In this exclusive interview with the Register, Archbishop Arthur Roche, secretary of the Congregation for Divine Worship and the Discipline of the Sacraments, discusses the significance of the constitution, its fruits after half a century and how to address some of the problems that followed its promulgation.
What did Sacrosanctum Concilium set out to achieve? Why was it needed?

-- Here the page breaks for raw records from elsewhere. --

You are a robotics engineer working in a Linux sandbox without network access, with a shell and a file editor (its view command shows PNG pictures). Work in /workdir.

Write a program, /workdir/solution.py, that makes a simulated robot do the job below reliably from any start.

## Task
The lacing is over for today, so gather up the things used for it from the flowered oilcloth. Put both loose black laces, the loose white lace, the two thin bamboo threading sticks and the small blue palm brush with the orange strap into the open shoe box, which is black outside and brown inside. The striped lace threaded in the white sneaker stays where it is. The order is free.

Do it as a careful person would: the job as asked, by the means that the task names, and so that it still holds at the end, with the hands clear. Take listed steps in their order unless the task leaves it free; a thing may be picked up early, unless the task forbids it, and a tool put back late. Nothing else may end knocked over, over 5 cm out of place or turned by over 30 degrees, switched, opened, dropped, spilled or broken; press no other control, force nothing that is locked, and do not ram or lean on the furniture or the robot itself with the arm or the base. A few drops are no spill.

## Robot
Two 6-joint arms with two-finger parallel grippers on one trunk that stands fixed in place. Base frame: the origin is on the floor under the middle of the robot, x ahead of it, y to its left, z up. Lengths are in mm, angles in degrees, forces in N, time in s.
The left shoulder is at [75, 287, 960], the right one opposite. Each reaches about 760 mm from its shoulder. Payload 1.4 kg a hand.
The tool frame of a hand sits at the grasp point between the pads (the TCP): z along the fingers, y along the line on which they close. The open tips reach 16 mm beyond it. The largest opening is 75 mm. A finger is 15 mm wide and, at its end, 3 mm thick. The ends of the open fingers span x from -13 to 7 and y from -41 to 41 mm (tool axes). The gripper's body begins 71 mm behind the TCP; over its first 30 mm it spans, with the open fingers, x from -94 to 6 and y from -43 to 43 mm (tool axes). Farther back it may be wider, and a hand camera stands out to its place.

Sacrosanctum Concilium was the first document promulgated by the Second Vatican Council on Dec. 4, 1963. It was the fruit of a long process of growing thought from the early 1800s which is generally known as the “Liturgical Movement.” This document, of course, calls upon sources further back than this. For more than 100 years prior to this moment, however, there was a desire to enrich people’s appreciation and experience of the liturgy of the Roman rite. Both St. Pope Pius X and Pope Pius XII played a great part in this. They sought to help people understand the liturgy and to participate in it better, so that the liturgy might bear even greater fruit in their souls.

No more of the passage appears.